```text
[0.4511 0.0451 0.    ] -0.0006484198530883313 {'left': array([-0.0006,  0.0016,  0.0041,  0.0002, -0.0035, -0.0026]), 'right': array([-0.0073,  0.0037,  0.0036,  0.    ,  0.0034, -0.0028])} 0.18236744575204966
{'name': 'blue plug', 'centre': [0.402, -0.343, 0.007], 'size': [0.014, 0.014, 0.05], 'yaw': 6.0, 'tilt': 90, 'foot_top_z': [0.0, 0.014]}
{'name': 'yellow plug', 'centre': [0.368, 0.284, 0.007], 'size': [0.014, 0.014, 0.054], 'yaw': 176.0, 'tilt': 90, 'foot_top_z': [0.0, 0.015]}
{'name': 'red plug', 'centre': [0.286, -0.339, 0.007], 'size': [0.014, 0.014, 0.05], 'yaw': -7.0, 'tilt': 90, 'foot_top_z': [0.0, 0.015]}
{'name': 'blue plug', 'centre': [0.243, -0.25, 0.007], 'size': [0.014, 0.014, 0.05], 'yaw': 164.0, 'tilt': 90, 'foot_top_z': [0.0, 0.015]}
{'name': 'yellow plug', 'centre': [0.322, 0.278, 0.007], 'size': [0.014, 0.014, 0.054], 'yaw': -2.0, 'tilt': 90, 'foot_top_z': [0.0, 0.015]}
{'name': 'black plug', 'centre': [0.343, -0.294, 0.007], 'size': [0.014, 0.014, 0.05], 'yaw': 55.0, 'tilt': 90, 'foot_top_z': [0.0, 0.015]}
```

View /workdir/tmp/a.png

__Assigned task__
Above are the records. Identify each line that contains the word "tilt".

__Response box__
{'name': 'blue plug', 'centre': [0.402, -0.343, 0.007], 'size': [0.014, 0.014, 0.05], 'yaw': 6.0, 'tilt': 90, 'foot_top_z': [0.0, 0.014]}
{'name': 'yellow plug', 'centre': [0.368, 0.284, 0.007], 'size': [0.014, 0.014, 0.054], 'yaw': 176.0, 'tilt': 90, 'foot_top_z': [0.0, 0.015]}
{'name': 'red plug', 'centre': [0.286, -0.339, 0.007], 'size': [0.014, 0.014, 0.05], 'yaw': -7.0, 'tilt': 90, 'foot_top_z': [0.0, 0.015]}
{'name': 'blue plug', 'centre': [0.243, -0.25, 0.007], 'size': [0.014, 0.014, 0.05], 'yaw': 164.0, 'tilt': 90, 'foot_top_z': [0.0, 0.015]}
{'name': 'yellow plug', 'centre': [0.322, 0.278, 0.007], 'size': [0.014, 0.014, 0.054], 'yaw': -2.0, 'tilt': 90, 'foot_top_z': [0.0, 0.015]}
{'name': 'black plug', 'centre': [0.343, -0.294, 0.007], 'size': [0.014, 0.014, 0.05], 'yaw': 55.0, 'tilt': 90, 'foot_top_z': [0.0, 0.015]}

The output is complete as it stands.